Kitty - Has just left her medical clinic to become a full-time writer after she took the feminist world by storm with her book The Female Sexual Imperative. A force to be reckoned with in any situation, Kitty is terrified of being publicly outed, and worries that Eva’s arrival at Bluefish Cove might expose her.

Rita — Kitty's level-headed secretary and lover. She's punctual, to-the-point, and insightful.

Donna — A party girl in her early 20s who faces accusations of being a gold digger in her relationship with the older Sue.

Sue — A wealthy and weathered blueblood, involved with the much younger Donna – an age difference which Sue is self-conscious about.

Rae — A second-wave feminist through and through – which sometimes clashes with her stereotypically “feminine,” housewife-type sensibilities and likes.

Annie — A master sculptor who’s been involved with Rae for 10 years. Described as "strong, spunky, and artistic".

Lil – Sarcastic, witty, knows how to clean a fish in her sleep. Dying of cancer, but keeping the diagnosis close to her chest.
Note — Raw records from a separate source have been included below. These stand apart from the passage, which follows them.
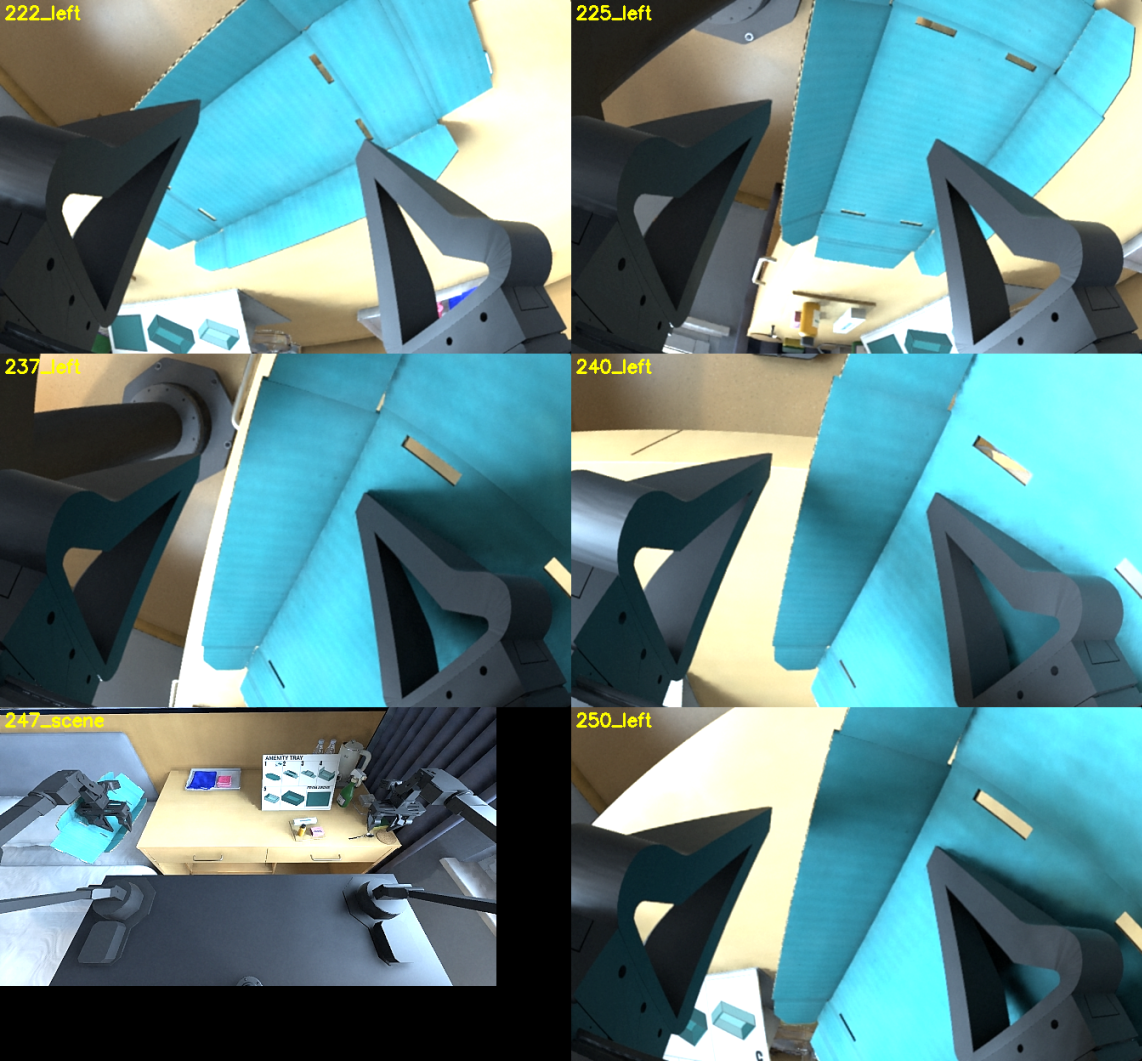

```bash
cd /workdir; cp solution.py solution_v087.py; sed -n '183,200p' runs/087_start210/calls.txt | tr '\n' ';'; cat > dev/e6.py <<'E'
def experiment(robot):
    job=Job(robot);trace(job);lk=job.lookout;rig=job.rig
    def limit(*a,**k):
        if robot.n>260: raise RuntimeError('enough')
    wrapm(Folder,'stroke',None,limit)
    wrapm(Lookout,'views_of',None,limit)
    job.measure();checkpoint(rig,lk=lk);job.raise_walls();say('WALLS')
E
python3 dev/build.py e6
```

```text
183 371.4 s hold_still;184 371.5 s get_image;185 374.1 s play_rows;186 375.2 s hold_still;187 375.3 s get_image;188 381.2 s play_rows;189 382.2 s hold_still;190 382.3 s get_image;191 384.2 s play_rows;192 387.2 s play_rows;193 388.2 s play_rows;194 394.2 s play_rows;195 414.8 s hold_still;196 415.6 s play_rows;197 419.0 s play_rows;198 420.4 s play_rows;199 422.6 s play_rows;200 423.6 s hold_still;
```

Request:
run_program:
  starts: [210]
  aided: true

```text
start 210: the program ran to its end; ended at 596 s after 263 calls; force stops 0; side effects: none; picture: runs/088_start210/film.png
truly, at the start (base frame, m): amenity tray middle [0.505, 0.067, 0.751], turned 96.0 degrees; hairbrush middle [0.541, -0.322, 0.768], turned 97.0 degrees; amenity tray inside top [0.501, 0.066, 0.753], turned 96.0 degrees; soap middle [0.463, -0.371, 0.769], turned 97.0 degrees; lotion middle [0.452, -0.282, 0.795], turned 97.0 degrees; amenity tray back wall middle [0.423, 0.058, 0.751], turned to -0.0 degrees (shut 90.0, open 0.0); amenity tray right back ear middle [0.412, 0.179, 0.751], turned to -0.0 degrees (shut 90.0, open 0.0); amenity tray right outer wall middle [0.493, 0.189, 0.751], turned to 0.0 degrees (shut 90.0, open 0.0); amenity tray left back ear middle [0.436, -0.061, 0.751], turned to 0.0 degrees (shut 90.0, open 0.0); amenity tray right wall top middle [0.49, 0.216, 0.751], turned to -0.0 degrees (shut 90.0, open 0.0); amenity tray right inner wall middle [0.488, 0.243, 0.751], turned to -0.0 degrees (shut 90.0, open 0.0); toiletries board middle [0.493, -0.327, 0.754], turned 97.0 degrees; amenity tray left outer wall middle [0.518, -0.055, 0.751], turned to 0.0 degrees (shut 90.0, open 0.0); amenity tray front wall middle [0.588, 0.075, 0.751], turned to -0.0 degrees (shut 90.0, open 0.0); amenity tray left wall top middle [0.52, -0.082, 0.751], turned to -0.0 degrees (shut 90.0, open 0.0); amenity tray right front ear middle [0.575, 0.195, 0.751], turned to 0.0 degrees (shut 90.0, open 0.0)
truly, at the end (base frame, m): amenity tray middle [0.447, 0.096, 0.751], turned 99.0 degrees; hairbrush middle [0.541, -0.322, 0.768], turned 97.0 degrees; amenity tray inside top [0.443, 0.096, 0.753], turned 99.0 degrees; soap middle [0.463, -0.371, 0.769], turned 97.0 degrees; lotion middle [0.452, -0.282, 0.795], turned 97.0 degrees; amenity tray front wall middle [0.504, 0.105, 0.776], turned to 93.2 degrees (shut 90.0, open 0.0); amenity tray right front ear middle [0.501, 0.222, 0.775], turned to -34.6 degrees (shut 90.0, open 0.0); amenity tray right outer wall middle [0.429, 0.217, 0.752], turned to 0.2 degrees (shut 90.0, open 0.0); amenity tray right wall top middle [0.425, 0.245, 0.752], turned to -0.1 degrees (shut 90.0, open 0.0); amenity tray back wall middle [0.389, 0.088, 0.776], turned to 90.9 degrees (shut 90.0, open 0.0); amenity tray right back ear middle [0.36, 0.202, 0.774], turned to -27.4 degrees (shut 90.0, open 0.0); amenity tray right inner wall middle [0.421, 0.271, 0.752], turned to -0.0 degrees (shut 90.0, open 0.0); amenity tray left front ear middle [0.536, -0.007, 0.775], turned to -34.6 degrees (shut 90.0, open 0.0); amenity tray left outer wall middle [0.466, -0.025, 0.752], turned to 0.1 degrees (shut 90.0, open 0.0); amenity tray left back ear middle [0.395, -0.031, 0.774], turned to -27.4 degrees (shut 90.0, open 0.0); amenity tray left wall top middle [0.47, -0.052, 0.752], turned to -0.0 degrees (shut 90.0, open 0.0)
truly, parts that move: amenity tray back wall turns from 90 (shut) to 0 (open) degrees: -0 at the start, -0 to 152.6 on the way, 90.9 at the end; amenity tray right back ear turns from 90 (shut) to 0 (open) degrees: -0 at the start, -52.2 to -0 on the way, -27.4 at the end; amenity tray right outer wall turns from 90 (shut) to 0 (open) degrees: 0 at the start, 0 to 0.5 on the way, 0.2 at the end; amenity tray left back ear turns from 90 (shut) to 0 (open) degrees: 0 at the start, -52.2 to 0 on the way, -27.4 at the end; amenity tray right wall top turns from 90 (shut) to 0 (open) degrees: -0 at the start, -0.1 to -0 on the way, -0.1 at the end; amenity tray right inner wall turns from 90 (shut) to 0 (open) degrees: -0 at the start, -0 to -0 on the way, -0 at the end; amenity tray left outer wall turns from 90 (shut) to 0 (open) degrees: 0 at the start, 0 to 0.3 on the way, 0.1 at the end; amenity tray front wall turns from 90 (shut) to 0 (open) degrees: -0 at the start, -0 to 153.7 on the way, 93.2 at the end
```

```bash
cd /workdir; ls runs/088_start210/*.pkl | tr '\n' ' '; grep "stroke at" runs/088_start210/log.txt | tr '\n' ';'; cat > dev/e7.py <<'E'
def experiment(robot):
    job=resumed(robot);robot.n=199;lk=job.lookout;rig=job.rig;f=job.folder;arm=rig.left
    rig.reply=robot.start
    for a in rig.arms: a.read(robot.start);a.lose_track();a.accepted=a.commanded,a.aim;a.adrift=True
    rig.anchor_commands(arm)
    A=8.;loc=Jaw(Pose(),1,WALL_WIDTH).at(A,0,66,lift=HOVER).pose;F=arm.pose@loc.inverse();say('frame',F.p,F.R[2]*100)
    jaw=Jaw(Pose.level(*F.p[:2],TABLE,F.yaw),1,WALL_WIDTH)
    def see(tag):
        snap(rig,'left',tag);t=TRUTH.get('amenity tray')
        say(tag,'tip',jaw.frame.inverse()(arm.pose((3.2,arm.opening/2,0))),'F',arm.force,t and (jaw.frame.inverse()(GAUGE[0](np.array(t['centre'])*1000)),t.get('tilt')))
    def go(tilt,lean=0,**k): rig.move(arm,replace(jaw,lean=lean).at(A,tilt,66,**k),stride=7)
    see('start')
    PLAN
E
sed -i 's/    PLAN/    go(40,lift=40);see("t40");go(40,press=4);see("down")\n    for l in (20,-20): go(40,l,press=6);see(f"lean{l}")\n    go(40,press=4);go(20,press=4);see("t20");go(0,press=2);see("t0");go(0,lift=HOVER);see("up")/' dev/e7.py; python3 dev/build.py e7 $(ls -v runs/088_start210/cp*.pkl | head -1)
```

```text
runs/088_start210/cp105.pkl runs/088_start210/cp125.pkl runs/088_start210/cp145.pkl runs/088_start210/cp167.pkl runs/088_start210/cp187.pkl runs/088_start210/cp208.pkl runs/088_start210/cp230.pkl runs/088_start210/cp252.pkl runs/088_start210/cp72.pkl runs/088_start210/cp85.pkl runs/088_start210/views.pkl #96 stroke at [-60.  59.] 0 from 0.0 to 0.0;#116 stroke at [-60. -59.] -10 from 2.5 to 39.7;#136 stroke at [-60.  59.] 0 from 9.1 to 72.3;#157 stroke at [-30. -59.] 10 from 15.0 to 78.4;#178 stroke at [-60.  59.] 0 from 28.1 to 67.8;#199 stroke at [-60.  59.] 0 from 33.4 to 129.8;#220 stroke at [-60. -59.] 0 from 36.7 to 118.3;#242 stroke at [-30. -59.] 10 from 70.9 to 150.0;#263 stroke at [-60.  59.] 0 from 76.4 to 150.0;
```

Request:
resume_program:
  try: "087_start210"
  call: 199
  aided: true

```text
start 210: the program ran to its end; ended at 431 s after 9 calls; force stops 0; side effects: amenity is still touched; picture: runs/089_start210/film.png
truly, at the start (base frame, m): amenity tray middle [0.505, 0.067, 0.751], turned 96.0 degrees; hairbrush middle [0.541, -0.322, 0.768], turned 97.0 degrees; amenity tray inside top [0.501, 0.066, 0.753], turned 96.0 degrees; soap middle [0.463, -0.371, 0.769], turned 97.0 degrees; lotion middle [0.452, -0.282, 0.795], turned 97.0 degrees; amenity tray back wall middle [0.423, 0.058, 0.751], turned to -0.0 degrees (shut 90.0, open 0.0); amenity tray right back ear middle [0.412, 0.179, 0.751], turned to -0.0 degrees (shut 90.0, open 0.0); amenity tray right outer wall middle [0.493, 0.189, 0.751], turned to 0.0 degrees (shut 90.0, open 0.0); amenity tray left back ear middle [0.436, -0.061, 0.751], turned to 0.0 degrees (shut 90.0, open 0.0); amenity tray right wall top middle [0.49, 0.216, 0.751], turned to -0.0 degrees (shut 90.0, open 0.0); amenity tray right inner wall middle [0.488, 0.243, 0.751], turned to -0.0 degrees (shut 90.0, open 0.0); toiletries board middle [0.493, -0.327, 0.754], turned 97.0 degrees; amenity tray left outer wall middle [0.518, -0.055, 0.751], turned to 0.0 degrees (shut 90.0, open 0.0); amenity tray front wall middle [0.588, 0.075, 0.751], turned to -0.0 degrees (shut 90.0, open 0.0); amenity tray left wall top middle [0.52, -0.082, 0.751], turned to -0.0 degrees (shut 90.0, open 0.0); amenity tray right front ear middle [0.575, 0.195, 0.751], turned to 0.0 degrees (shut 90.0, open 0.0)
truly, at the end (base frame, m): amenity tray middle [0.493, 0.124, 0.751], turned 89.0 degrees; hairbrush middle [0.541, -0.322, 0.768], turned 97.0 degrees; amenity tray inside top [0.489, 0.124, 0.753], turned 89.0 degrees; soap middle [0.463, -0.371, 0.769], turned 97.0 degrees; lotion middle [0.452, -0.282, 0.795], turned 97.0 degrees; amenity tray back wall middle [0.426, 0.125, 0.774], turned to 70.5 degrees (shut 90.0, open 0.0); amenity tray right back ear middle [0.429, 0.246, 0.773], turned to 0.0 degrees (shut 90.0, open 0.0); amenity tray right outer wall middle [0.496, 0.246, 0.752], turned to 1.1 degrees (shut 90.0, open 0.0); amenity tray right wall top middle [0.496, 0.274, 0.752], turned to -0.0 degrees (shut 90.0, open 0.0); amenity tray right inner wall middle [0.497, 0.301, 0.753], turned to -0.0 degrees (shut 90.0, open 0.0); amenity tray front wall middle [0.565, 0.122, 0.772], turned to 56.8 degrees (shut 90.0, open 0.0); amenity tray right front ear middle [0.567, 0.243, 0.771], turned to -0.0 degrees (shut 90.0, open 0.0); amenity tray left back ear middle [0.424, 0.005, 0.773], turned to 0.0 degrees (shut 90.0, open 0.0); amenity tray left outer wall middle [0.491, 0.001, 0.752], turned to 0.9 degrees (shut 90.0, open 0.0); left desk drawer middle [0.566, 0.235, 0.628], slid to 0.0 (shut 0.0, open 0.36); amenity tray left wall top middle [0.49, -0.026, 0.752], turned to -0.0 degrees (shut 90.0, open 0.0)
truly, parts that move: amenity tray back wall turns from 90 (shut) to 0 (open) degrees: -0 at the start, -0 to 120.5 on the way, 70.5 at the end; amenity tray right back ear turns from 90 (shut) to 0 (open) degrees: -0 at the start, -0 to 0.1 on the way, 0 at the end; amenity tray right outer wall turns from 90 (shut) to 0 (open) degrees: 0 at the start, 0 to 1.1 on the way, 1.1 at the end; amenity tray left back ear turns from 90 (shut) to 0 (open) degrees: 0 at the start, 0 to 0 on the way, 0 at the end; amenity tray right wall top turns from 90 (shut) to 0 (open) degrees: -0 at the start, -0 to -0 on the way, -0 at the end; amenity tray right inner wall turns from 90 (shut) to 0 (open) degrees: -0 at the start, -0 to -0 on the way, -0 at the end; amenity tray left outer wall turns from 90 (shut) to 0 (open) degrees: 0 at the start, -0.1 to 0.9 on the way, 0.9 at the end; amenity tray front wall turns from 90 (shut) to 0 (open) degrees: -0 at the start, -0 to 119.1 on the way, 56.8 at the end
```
The only single lesbian at the start of the play.

Eva – Caring and somewhat sheltered, Eva has just left her husband of nearly a decade at the start of the play, and is staying at Bluefish Cove unaware that it is a lesbian colony. Entering a new chapter in her life, Eva is open to new ideas and experiences – including exploring her sexuality.

==Plot==
Act One begins with a chance encounter: Lil is a regular at Bluefish Cove, fishing on the coast. Eva is a fairly naïve housewife who has just left her husband and has rented a cottage at Bluefish Cove on a whim. Lil feels an immediate attraction for Eva, but she misunderstands Lil’s flirting as friendliness, and Lil fails to realize that Eva is straight, inviting her to a party later that night. Bluefish Cove has become somewhat of a lesbian colony, a haven for Lil and her friends. Lil is mortified upon realizing Eva is not a lesbian, but Eva doesn’t take any hints and shows up at the party.

To soften the blow, Lil convinces her friends to pretend they are all straight, at least for the party. When Eva arrives, she and Kitty – who is terrified of being outed – stumble through awkward dialogue until Donna and Sue arrive. Not aware that they are supposed to be pretending to be straight, Donna and Sue exclaim that they are lesbians - and that everyone at the cove is a lesbian. Eva realizes her misunderstanding to everyone’s extreme embarrassment and leaves. Later, she returns to Lil and their attraction is actualized – they begin an affair, but Lil conceals her cancer from Eva.

Act Two jumps to midsummer. Lil’s cancer has significantly progressed, and she collapses in agonizing pain. Refusing to undergo any further treatment or have any more organs removed, Lil has accepted that this summer at Bluefish Cove will be her last. It is a crushing realization to Lil that this coincides with her first real love, Eva. Still, Eva refuses to be pushed away by Lil’s tough exterior and promises to spend the rest of Lil’s time by her side.

The last scene shows Lil’s friends mourning her recent death. A number of commitments have been made in her honor – Kitty decides to reopen her OBGYN practice, Eva considers renting Lil’s cabin next summer...all of the friends feel Lil’s loss, but resolve to maintain their connection to Bluefish Cove, Lil’s favorite place.